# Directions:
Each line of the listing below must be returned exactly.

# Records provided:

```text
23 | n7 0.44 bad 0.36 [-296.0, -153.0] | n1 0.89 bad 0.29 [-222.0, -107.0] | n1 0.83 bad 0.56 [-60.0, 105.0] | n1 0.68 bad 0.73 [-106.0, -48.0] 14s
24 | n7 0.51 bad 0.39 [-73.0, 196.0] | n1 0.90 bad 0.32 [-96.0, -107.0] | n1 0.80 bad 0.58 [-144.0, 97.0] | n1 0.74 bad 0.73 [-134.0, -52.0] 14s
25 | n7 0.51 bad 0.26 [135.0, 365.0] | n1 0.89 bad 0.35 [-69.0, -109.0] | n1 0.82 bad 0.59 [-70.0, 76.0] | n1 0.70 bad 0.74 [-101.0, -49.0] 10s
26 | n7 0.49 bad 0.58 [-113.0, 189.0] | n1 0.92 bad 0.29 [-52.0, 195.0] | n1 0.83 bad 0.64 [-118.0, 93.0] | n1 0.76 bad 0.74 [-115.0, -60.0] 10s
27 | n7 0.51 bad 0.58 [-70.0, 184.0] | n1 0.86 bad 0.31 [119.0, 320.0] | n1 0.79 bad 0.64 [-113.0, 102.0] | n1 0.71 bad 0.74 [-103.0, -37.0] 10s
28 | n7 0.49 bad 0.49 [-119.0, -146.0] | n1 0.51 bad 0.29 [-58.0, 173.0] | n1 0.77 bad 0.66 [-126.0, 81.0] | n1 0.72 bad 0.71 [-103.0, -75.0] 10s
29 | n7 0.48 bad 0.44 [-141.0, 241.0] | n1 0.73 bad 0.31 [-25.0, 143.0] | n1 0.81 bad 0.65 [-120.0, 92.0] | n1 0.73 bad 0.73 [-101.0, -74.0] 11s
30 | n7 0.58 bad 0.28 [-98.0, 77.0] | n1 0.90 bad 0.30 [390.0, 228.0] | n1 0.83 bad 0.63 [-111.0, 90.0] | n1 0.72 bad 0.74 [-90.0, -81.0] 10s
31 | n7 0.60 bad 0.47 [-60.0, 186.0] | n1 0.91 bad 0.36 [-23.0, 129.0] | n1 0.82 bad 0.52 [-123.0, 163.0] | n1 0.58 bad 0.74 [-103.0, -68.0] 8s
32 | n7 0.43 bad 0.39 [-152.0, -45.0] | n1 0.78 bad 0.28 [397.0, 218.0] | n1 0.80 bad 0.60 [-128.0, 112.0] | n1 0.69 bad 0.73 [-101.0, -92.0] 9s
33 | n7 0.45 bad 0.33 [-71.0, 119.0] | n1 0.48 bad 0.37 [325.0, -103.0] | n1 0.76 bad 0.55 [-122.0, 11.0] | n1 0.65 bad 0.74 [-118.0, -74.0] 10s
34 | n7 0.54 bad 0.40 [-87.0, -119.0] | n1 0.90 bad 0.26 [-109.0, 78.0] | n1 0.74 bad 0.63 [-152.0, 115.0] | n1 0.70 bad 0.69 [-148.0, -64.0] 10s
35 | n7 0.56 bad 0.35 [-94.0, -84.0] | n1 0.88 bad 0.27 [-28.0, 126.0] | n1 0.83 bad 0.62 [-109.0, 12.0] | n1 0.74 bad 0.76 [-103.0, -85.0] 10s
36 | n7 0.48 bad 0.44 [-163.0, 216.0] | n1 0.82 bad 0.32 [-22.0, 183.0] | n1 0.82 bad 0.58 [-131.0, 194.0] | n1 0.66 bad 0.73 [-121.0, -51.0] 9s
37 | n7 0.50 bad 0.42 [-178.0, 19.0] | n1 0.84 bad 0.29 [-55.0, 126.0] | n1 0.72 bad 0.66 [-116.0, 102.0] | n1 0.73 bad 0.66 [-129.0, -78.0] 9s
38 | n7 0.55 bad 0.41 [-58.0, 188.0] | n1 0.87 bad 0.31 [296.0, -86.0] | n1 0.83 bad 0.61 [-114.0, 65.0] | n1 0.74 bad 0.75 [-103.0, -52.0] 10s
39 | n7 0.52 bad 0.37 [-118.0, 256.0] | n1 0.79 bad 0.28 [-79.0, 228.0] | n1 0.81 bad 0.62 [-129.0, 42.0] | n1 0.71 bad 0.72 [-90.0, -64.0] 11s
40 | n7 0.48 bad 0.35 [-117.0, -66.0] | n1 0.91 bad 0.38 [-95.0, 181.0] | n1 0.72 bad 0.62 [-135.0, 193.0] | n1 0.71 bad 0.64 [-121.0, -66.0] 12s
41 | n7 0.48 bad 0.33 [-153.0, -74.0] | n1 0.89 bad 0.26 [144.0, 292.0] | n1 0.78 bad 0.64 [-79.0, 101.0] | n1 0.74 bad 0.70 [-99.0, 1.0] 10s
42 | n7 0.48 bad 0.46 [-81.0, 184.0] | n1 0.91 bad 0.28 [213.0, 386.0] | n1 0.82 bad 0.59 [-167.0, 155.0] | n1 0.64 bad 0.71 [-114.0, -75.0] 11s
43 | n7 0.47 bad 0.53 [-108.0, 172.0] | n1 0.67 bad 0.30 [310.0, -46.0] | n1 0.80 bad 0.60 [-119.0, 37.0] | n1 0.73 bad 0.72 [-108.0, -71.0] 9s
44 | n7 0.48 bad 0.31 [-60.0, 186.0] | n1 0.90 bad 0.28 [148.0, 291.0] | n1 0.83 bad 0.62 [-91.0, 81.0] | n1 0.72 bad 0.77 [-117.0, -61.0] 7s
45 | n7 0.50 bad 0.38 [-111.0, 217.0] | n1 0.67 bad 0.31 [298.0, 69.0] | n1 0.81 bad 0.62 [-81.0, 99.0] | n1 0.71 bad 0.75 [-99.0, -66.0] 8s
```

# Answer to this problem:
```text
23 | n7 0.44 bad 0.36 [-296.0, -153.0] | n1 0.89 bad 0.29 [-222.0, -107.0] | n1 0.83 bad 0.56 [-60.0, 105.0] | n1 0.68 bad 0.73 [-106.0, -48.0] 14s
24 | n7 0.51 bad 0.39 [-73.0, 196.0] | n1 0.90 bad 0.32 [-96.0, -107.0] | n1 0.80 bad 0.58 [-144.0, 97.0] | n1 0.74 bad 0.73 [-134.0, -52.0] 14s
25 | n7 0.51 bad 0.26 [135.0, 365.0] | n1 0.89 bad 0.35 [-69.0, -109.0] | n1 0.82 bad 0.59 [-70.0, 76.0] | n1 0.70 bad 0.74 [-101.0, -49.0] 10s
26 | n7 0.49 bad 0.58 [-113.0, 189.0] | n1 0.92 bad 0.29 [-52.0, 195.0] | n1 0.83 bad 0.64 [-118.0, 93.0] | n1 0.76 bad 0.74 [-115.0, -60.0] 10s
27 | n7 0.51 bad 0.58 [-70.0, 184.0] | n1 0.86 bad 0.31 [119.0, 320.0] | n1 0.79 bad 0.64 [-113.0, 102.0] | n1 0.71 bad 0.74 [-103.0, -37.0] 10s
28 | n7 0.49 bad 0.49 [-119.0, -146.0] | n1 0.51 bad 0.29 [-58.0, 173.0] | n1 0.77 bad 0.66 [-126.0, 81.0] | n1 0.72 bad 0.71 [-103.0, -75.0] 10s
29 | n7 0.48 bad 0.44 [-141.0, 241.0] | n1 0.73 bad 0.31 [-25.0, 143.0] | n1 0.81 bad 0.65 [-120.0, 92.0] | n1 0.73 bad 0.73 [-101.0, -74.0] 11s
30 | n7 0.58 bad 0.28 [-98.0, 77.0] | n1 0.90 bad 0.30 [390.0, 228.0] | n1 0.83 bad 0.63 [-111.0, 90.0] | n1 0.72 bad 0.74 [-90.0, -81.0] 10s
31 | n7 0.60 bad 0.47 [-60.0, 186.0] | n1 0.91 bad 0.36 [-23.0, 129.0] | n1 0.82 bad 0.52 [-123.0, 163.0] | n1 0.58 bad 0.74 [-103.0, -68.0] 8s
32 | n7 0.43 bad 0.39 [-152.0, -45.0] | n1 0.78 bad 0.28 [397.0, 218.0] | n1 0.80 bad 0.60 [-128.0, 112.0] | n1 0.69 bad 0.73 [-101.0, -92.0] 9s
33 | n7 0.45 bad 0.33 [-71.0, 119.0] | n1 0.48 bad 0.37 [325.0, -103.0] | n1 0.76 bad 0.55 [-122.0, 11.0] | n1 0.65 bad 0.74 [-118.0, -74.0] 10s
34 | n7 0.54 bad 0.40 [-87.0, -119.0] | n1 0.90 bad 0.26 [-109.0, 78.0] | n1 0.74 bad 0.63 [-152.0, 115.0] | n1 0.70 bad 0.69 [-148.0, -64.0] 10s
35 | n7 0.56 bad 0.35 [-94.0, -84.0] | n1 0.88 bad 0.27 [-28.0, 126.0] | n1 0.83 bad 0.62 [-109.0, 12.0] | n1 0.74 bad 0.76 [-103.0, -85.0] 10s
36 | n7 0.48 bad 0.44 [-163.0, 216.0] | n1 0.82 bad 0.32 [-22.0, 183.0] | n1 0.82 bad 0.58 [-131.0, 194.0] | n1 0.66 bad 0.73 [-121.0, -51.0] 9s
37 | n7 0.50 bad 0.42 [-178.0, 19.0] | n1 0.84 bad 0.29 [-55.0, 126.0] | n1 0.72 bad 0.66 [-116.0, 102.0] | n1 0.73 bad 0.66 [-129.0, -78.0] 9s
38 | n7 0.55 bad 0.41 [-58.0, 188.0] | n1 0.87 bad 0.31 [296.0, -86.0] | n1 0.83 bad 0.61 [-114.0, 65.0] | n1 0.74 bad 0.75 [-103.0, -52.0] 10s
39 | n7 0.52 bad 0.37 [-118.0, 256.0] | n1 0.79 bad 0.28 [-79.0, 228.0] | n1 0.81 bad 0.62 [-129.0, 42.0] | n1 0.71 bad 0.72 [-90.0, -64.0] 11s
40 | n7 0.48 bad 0.35 [-117.0, -66.0] | n1 0.91 bad 0.38 [-95.0, 181.0] | n1 0.72 bad 0.62 [-135.0, 193.0] | n1 0.71 bad 0.64 [-121.0, -66.0] 12s
41 | n7 0.48 bad 0.33 [-153.0, -74.0] | n1 0.89 bad 0.26 [144.0, 292.0] | n1 0.78 bad 0.64 [-79.0, 101.0] | n1 0.74 bad 0.70 [-99.0, 1.0] 10s
42 | n7 0.48 bad 0.46 [-81.0, 184.0] | n1 0.91 bad 0.28 [213.0, 386.0] | n1 0.82 bad 0.59 [-167.0, 155.0] | n1 0.64 bad 0.71 [-114.0, -75.0] 11s
43 | n7 0.47 bad 0.53 [-108.0, 172.0] | n1 0.67 bad 0.30 [310.0, -46.0] | n1 0.80 bad 0.60 [-119.0, 37.0] | n1 0.73 bad 0.72 [-108.0, -71.0] 9s
44 | n7 0.48 bad 0.31 [-60.0, 186.0] | n1 0.90 bad 0.28 [148.0, 291.0] | n1 0.83 bad 0.62 [-91.0, 81.0] | n1 0.72 bad 0.77 [-117.0, -61.0] 7s
45 | n7 0.50 bad 0.38 [-111.0, 217.0] | n1 0.67 bad 0.31 [298.0, 69.0] | n1 0.81 bad 0.62 [-81.0, 99.0] | n1 0.71 bad 0.75 [-99.0, -66.0] 8s
```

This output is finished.